Мальчик смотрит на него без выражения, на щеках заметны дорожки слез, словно обезвоженные русла рек.
— Теперь мы тебя вытащим, — продолжает Юнас, — ладно?
Он делает осторожный шаг вперед. Малыш молча взирает на Юнаса, когда тот протягивает руки к пряжке ремня безопасности, раздается тихий щелчок, когда ремень отстегивается и высвобождает плечи мальчика.
— Чешется? — Юнас кивает на волдыри на лбу, один из них вздувшийся и наполненный жидкостью, два других покрыты корочкой и уже подсыхают. — Бо-бо, да?

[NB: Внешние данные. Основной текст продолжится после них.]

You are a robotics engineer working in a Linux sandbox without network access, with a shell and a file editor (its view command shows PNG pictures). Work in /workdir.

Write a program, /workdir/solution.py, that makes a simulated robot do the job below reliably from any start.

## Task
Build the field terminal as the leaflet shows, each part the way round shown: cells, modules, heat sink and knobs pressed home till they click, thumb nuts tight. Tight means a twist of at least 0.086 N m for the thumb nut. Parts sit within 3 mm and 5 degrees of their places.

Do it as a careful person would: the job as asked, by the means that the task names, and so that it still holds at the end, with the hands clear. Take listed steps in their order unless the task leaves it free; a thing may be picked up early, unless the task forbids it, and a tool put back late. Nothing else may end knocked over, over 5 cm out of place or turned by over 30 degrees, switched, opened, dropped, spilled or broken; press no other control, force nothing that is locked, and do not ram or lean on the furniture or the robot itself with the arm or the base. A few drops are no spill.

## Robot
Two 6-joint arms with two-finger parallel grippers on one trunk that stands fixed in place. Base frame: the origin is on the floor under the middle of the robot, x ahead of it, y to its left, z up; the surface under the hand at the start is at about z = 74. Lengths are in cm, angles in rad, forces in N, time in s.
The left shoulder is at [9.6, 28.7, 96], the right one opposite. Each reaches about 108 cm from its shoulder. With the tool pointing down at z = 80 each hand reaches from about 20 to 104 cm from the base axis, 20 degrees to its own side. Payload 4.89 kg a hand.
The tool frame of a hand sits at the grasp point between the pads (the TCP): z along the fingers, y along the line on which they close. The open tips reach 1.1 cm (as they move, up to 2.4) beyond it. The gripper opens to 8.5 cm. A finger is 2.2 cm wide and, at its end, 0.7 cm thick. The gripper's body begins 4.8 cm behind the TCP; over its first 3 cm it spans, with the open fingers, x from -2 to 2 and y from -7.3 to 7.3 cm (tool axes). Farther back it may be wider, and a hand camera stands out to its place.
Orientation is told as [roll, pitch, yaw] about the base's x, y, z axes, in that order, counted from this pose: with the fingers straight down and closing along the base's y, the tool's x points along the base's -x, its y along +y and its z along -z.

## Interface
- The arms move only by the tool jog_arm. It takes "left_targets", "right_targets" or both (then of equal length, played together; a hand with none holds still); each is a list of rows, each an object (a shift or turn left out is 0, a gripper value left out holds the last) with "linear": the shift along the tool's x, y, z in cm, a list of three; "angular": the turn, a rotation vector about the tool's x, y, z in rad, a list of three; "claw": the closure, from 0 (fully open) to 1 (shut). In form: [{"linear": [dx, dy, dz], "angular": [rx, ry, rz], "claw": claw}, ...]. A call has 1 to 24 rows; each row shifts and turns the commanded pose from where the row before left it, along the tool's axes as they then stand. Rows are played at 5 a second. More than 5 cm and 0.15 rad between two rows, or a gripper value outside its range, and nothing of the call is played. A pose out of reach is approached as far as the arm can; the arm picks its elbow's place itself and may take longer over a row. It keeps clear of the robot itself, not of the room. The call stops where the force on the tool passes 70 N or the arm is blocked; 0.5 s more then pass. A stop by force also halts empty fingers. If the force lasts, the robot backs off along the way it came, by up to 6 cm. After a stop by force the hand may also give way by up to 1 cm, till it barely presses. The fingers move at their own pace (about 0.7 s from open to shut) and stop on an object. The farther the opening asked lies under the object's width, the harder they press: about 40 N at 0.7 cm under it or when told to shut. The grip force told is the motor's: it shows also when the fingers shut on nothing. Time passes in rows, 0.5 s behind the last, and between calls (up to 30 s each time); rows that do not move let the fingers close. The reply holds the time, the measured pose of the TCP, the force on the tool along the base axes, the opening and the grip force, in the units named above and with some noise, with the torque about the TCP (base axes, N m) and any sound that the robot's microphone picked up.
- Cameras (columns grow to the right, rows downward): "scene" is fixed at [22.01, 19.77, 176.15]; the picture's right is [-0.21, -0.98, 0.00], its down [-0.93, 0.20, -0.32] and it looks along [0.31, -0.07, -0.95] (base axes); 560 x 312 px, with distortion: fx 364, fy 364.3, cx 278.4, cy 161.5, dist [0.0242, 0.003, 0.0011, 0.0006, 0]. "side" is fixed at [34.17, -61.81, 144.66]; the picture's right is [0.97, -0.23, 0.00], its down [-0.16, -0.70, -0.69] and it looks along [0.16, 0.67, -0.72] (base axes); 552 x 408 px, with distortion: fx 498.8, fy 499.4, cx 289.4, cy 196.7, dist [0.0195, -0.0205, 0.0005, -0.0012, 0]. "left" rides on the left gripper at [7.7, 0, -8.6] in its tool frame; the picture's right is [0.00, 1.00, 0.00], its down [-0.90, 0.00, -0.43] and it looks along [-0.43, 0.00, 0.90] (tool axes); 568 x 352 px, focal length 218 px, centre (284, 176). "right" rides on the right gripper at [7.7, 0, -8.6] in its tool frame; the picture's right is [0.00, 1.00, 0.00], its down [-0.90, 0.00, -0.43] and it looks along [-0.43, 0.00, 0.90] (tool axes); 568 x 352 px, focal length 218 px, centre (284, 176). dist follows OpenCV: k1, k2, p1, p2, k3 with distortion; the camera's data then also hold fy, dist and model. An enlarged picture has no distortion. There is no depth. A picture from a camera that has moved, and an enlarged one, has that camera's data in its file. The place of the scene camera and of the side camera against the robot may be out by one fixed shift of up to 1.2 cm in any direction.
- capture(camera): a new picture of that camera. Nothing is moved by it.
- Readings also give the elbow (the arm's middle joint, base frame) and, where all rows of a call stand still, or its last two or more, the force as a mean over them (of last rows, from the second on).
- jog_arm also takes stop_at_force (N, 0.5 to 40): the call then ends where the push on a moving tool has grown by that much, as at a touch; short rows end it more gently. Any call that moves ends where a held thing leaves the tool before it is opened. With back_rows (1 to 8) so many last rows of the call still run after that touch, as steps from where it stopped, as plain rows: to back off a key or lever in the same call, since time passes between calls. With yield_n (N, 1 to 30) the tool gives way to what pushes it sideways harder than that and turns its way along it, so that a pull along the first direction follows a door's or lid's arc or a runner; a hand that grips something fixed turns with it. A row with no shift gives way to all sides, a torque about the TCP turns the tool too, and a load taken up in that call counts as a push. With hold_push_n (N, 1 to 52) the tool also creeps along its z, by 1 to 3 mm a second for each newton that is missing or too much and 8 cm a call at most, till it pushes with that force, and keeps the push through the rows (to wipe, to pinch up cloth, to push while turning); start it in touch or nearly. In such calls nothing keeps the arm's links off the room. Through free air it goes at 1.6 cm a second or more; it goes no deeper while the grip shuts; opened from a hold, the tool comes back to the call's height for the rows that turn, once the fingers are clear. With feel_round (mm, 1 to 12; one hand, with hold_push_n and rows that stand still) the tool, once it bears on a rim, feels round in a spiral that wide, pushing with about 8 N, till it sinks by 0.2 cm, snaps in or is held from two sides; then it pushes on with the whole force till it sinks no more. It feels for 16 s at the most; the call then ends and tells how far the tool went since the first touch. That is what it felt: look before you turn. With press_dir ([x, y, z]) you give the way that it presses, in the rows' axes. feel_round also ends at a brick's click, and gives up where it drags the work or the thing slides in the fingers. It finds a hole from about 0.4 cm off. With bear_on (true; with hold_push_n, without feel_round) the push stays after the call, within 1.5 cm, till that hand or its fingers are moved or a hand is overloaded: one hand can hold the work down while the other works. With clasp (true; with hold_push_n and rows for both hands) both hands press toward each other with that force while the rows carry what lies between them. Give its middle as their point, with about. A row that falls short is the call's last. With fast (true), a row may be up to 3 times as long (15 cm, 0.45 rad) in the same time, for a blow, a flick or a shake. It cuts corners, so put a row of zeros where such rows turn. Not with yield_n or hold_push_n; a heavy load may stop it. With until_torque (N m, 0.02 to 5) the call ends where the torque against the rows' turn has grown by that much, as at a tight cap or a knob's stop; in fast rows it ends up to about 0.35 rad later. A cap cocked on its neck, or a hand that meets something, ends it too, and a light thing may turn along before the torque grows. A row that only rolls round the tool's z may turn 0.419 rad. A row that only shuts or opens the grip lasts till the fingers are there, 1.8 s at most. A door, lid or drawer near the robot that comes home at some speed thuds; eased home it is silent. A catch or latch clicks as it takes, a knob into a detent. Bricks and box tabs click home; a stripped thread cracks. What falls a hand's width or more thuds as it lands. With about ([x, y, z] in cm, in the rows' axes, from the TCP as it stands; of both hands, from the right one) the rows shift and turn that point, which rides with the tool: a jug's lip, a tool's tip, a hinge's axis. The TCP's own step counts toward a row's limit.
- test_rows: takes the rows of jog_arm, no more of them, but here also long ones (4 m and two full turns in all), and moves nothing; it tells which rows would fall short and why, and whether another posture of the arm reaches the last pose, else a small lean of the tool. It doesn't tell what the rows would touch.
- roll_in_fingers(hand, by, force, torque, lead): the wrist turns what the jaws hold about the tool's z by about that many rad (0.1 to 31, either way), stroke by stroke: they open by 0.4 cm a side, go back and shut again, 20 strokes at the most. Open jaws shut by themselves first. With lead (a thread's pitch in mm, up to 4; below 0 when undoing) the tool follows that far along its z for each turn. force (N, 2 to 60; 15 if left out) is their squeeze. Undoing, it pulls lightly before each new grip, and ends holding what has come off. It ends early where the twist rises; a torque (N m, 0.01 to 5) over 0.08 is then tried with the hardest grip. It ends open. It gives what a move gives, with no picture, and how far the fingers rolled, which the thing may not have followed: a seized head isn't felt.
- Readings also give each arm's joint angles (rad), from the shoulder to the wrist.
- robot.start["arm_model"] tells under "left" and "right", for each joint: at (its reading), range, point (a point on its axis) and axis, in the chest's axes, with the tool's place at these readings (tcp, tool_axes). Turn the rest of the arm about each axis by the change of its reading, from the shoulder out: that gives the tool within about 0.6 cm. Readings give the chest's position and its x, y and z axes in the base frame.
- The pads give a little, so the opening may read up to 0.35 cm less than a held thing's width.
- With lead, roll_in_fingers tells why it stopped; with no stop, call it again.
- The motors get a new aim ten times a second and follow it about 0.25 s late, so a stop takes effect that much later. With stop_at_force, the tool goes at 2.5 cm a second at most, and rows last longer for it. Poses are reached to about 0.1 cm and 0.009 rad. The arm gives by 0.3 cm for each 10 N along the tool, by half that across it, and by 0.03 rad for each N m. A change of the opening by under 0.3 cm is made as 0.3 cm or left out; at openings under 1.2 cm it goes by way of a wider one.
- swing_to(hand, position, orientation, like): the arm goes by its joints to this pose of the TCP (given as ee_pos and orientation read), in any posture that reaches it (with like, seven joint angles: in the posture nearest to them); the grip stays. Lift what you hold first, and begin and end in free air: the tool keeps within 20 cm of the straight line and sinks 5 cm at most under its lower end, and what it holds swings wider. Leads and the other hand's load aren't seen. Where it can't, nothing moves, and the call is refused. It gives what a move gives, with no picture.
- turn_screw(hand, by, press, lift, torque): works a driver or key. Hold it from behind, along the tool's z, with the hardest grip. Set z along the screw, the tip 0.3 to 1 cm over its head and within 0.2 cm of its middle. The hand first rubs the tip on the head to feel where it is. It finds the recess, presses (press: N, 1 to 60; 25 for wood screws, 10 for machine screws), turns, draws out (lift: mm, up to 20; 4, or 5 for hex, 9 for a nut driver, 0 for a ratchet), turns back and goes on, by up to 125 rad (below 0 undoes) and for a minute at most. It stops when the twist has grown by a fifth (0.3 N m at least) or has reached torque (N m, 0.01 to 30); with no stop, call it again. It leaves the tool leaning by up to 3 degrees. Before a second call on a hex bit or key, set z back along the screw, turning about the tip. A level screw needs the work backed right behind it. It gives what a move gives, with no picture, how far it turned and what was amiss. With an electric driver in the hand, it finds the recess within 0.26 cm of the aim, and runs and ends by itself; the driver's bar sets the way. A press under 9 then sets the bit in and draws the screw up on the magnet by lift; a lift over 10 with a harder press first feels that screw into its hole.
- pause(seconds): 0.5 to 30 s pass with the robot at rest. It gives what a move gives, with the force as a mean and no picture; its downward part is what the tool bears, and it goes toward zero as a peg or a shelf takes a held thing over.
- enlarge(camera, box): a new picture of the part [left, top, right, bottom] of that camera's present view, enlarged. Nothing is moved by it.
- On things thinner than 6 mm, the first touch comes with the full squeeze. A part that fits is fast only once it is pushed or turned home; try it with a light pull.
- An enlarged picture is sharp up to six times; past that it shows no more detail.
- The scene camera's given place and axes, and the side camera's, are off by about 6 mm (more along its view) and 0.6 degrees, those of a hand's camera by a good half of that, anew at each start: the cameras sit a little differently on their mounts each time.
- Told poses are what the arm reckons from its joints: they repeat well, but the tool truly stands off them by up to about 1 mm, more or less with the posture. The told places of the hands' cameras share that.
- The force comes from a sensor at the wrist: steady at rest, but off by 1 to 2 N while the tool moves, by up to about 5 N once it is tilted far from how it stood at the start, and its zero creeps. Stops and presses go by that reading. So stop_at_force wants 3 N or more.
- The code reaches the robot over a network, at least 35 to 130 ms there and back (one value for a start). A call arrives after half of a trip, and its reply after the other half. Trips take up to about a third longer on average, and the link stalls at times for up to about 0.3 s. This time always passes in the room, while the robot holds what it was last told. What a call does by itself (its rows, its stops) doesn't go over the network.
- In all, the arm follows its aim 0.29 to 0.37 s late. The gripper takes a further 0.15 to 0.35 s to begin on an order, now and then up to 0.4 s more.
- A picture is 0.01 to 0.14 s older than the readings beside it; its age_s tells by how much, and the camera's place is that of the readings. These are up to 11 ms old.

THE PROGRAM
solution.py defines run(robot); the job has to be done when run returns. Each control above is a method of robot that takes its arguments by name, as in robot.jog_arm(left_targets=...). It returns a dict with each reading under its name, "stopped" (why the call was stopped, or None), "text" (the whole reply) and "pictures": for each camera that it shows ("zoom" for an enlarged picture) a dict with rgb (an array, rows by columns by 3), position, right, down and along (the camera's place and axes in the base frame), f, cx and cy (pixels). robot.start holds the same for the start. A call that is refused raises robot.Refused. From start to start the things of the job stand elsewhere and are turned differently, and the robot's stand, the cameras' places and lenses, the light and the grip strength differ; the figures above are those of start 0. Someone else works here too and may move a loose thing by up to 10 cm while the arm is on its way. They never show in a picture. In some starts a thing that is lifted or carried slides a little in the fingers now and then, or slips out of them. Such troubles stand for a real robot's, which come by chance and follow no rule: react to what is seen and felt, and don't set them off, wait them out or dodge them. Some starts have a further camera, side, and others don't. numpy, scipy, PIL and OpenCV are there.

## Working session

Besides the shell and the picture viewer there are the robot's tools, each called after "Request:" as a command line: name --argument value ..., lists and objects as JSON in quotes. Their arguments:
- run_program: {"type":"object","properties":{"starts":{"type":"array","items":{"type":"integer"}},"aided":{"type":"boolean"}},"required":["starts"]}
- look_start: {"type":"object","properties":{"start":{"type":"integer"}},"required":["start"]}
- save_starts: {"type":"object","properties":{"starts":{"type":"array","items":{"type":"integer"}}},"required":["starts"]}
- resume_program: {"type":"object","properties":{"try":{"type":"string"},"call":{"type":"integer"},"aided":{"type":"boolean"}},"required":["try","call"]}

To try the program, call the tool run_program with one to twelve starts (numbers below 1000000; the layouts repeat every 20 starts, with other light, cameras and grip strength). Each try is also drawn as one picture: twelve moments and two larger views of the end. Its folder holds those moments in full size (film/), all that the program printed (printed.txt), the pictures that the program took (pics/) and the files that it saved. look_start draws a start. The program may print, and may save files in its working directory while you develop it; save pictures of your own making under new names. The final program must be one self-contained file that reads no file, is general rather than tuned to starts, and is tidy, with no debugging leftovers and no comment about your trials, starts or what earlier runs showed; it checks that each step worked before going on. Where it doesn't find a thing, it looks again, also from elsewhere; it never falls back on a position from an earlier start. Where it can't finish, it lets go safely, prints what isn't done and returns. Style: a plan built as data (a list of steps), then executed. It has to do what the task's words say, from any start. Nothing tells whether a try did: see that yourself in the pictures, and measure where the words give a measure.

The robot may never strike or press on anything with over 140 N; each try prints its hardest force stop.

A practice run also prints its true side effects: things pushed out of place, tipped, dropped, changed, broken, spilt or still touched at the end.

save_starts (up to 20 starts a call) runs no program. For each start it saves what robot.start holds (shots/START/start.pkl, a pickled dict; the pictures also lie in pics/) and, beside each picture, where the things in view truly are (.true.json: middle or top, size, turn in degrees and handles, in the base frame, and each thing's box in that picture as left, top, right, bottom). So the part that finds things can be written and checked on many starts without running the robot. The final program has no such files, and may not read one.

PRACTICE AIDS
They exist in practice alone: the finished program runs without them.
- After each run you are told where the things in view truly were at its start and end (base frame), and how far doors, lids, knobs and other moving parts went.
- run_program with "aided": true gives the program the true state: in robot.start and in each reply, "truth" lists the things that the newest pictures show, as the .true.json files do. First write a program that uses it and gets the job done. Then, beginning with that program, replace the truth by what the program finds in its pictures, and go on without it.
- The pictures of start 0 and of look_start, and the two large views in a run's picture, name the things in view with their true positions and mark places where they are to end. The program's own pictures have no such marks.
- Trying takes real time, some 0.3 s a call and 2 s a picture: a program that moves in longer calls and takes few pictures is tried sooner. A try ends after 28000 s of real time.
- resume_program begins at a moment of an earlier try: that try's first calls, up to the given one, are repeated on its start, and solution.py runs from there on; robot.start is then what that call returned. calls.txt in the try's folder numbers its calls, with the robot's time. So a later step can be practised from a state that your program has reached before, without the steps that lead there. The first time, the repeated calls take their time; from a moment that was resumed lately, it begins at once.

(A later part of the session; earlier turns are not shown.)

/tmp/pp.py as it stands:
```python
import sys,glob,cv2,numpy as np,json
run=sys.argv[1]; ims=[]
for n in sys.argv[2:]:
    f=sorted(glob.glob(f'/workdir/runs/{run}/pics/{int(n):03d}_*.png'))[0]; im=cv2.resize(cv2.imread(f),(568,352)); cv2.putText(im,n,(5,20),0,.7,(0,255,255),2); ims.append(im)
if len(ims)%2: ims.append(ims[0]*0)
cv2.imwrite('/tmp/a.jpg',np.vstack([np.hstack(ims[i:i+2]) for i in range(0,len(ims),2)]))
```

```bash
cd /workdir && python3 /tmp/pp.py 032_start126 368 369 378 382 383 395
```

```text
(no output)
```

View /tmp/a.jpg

Мальчик смотрит на него пустым взглядом, наверное, у него температура, думает Юнас, если не серьезные травмы. И вот уже настойчиво воют сирены, уже совсем близко и маячки — мигалка скорой помощи и крутящийся синий фонарь полицейской машины, мальчик поворачивается к окну.
— Бо-бо, — говорит он. — Бо-бо-масина.
Он тяжелее, чем кажется, плотный и упитанный, Юнас осторожно берет его из детского кресла, прижимая к себе. Сирены снаружи умолкают, эхо повисает в пустоте, хлопают автомобильные двери, слышатся голоса, громче всех кричит женщина, когда Юнас несет мальчика к двери, пытаясь не смотреть в сторону мертвого водителя, он видит ее, — молодая женщина, выпрыгивающая с заднего сиденья легкового автомобиля, который остановился за машинами скорой помощи, машет руками в сторону автобуса, за ней спешит полицейский, он что-то решительно говорит, хватая ее за руки, пытаясь остановить.
— Мама, — произносит мальчик.
— Да, — соглашается Юнас, — теперь идем к маме.
Он осторожно несет ребенка над ступенями автобуса, мальчик живой и теплый, пухлые ручки обхватывают Юнаса за шею, они спускаются с последней ступени на землю, где начинающийся дождь расползается разрозненными пятнами на асфальте, Юнас кладет руку на покрытую пушком головку, а затем раздается крик женщины у машины и полицейского, который больше не может сдерживать ее. А мальчик поворачивает голову и начинает смеяться; он перебирает ногами, как радостная виляющая хвостом собака, восторженно выбрасывает вверх ручки, а затем Юнас протягивает его, передает на руки матери, которая убеждается, что это он — ее мальчик, живой и невредимый, и со слезами прижимает его к себе.
Юнасу приходится взять себя в руки. Он отворачивается и, когда отходит в сторонку, пытаясь совладать с дрожью в руках, обнаруживает, что там кто-то стоит, какая-то фигура. Вдалеке, у закрытого магазина, на смотровой площадке на повороте, откуда все видно как на ладони, стоит она. Сначала, когда Юнас замечает только рыжие волосы, торчащие на затылке, он думает, что это Ингеборга; затем фигура оборачивается, и он понимает, что это кто-то другой, подросток.